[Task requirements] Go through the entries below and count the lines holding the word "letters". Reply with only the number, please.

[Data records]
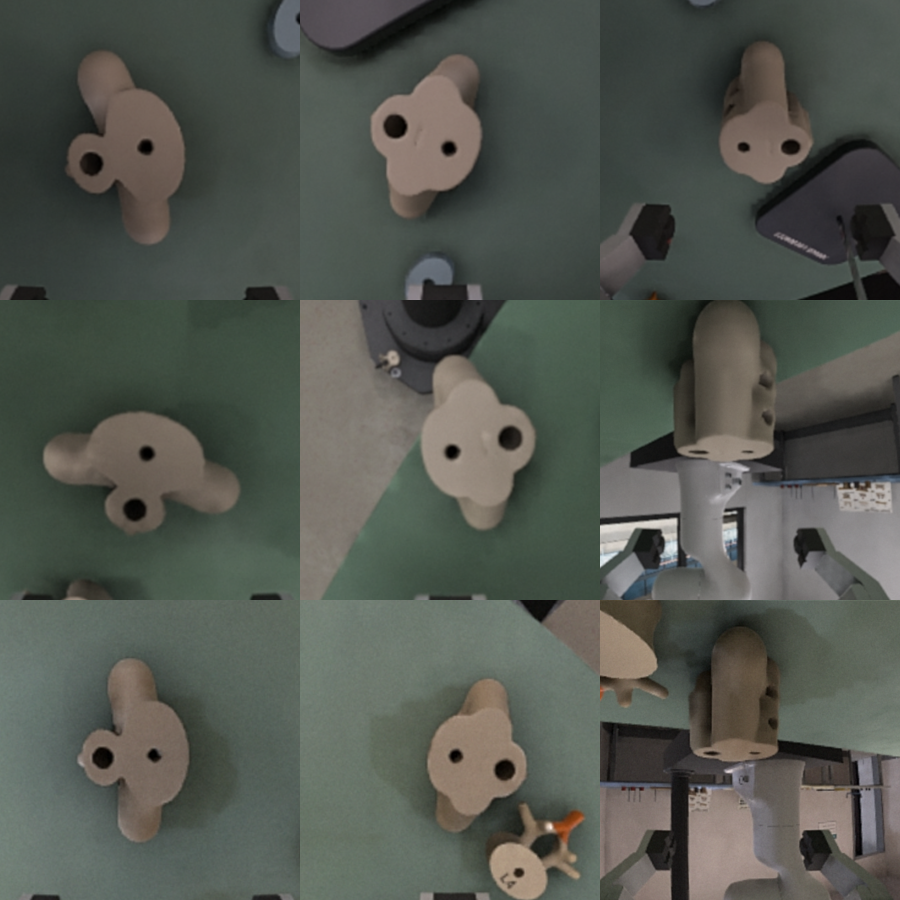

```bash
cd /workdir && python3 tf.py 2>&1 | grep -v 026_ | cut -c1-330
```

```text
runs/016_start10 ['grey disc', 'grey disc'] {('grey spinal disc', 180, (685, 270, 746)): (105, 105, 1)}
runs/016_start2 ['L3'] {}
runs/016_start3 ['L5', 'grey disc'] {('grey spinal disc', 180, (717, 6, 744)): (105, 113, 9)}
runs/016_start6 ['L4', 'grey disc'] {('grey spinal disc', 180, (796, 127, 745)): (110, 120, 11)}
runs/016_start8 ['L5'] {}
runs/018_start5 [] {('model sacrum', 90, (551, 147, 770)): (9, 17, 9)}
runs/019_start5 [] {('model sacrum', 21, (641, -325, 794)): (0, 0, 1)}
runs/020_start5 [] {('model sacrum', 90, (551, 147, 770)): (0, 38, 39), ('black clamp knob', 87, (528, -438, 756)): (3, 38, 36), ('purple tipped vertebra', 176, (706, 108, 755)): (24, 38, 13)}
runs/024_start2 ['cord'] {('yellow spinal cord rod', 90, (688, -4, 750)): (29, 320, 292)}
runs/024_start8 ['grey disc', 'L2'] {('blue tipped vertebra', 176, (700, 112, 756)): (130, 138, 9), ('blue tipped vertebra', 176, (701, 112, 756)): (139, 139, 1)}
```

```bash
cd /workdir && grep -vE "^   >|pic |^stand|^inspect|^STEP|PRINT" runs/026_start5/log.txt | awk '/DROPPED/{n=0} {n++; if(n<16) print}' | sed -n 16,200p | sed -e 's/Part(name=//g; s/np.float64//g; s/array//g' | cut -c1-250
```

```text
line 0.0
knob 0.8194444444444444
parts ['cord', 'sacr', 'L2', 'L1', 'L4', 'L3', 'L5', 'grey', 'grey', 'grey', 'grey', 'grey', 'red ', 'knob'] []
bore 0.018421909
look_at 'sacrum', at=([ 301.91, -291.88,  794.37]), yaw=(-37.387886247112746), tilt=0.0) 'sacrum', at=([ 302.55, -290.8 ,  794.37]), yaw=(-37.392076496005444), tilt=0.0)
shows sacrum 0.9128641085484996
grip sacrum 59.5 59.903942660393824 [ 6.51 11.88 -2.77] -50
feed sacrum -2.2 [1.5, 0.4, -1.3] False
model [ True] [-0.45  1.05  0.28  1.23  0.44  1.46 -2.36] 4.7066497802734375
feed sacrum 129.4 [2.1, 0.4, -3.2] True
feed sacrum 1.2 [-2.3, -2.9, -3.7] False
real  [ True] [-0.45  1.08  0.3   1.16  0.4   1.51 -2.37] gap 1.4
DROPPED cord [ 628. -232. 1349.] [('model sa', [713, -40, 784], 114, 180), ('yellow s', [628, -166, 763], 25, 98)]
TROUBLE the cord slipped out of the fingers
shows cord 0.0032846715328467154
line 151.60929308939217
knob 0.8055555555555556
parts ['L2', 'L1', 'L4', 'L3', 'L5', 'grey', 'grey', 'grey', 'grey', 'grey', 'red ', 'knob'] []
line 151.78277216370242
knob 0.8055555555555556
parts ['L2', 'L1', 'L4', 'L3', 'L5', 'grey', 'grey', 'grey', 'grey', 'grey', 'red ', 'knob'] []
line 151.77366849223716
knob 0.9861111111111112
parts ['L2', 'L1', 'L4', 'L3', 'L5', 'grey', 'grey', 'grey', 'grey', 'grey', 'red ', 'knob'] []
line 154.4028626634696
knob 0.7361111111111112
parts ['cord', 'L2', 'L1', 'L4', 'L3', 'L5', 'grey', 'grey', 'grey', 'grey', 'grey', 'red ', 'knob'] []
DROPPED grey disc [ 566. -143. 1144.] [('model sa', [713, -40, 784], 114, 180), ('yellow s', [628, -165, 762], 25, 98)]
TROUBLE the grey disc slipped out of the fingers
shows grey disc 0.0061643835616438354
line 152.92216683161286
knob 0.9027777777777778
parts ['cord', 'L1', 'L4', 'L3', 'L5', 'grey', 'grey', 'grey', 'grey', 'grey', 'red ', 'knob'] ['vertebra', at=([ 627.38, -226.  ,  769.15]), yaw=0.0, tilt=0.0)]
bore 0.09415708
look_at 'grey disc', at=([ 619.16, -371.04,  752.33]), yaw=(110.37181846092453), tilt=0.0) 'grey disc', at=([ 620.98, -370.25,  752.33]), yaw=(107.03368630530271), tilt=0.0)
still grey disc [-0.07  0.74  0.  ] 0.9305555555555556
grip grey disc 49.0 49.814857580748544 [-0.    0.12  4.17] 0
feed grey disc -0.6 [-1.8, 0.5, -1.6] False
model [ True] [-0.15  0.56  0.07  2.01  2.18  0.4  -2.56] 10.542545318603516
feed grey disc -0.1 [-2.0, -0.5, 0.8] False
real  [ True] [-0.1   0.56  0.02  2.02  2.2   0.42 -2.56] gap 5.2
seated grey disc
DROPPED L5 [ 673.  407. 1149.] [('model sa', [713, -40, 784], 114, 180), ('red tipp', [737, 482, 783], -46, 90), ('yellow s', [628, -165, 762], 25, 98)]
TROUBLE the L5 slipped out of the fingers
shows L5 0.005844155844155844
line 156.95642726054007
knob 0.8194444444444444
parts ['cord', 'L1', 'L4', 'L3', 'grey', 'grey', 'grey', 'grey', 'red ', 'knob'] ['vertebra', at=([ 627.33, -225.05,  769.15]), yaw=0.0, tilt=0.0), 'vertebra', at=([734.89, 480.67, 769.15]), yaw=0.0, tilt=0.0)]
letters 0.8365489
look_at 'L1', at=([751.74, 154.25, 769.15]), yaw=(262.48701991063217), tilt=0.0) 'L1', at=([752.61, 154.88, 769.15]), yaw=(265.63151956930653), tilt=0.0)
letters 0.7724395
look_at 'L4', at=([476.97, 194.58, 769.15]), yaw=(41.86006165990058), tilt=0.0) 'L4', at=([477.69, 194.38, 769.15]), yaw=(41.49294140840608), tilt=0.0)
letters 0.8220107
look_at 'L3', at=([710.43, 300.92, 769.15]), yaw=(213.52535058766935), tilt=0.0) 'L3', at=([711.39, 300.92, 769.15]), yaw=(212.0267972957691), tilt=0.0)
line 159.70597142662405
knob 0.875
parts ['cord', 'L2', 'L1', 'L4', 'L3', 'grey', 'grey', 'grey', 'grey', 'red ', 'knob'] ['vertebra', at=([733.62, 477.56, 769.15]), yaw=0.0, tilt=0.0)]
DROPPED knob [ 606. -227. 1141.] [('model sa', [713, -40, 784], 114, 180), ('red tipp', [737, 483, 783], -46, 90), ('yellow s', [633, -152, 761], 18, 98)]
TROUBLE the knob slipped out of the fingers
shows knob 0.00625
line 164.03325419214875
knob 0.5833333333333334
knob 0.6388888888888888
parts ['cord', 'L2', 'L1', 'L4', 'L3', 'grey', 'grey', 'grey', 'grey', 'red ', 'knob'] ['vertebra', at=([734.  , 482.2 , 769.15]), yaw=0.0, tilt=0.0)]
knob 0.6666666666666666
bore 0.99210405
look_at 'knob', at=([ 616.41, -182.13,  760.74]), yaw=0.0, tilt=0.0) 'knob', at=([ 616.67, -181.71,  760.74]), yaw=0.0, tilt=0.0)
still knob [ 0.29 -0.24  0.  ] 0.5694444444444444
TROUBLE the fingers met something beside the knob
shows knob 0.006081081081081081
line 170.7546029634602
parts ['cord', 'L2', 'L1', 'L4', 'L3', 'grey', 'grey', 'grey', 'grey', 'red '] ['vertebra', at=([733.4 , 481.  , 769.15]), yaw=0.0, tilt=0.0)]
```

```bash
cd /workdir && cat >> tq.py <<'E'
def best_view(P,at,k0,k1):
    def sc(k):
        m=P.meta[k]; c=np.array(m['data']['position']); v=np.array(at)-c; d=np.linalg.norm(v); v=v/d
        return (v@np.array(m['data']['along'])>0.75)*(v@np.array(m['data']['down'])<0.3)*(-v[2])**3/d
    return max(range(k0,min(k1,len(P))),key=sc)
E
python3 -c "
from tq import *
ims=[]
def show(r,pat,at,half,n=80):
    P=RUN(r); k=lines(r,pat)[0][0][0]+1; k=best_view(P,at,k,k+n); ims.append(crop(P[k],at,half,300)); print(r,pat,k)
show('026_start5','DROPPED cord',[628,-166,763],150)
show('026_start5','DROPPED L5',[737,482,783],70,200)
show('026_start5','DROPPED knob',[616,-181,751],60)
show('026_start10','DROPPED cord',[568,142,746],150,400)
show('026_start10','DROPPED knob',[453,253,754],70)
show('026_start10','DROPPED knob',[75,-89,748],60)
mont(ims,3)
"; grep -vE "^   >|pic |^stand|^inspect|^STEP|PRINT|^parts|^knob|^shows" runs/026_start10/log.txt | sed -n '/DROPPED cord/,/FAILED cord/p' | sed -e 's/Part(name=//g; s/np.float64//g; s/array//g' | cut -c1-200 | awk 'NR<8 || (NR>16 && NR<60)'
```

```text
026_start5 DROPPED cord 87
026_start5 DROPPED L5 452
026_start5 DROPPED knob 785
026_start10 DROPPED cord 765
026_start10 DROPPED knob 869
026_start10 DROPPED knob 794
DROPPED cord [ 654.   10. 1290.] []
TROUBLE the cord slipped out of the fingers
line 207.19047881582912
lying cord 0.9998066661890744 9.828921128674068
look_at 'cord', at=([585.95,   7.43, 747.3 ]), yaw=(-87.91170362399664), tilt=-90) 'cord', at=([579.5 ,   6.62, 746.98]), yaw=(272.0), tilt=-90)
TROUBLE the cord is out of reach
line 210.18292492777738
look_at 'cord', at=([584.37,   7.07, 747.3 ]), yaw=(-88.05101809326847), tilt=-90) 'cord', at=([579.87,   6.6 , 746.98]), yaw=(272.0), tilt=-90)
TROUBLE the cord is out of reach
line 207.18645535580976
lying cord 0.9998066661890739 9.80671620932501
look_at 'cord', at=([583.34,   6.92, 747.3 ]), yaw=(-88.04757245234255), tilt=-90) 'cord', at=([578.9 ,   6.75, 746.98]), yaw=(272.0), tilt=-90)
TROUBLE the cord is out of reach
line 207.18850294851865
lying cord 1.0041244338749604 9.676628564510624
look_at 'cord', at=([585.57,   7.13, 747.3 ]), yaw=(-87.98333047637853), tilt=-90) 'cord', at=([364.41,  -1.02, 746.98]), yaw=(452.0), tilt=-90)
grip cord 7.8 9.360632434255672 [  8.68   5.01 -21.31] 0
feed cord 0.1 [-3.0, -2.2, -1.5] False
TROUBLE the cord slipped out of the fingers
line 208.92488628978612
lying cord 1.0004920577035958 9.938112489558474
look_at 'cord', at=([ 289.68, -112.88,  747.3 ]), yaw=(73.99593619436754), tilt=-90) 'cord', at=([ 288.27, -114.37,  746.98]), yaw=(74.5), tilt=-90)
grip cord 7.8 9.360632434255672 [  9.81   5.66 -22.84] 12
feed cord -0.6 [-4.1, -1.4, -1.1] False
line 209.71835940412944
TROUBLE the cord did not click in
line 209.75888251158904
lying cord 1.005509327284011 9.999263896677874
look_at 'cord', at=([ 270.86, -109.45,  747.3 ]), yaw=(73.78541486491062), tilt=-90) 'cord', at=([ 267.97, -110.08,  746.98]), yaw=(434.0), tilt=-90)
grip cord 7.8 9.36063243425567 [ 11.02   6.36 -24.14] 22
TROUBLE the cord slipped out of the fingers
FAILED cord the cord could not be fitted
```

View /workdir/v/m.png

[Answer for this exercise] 3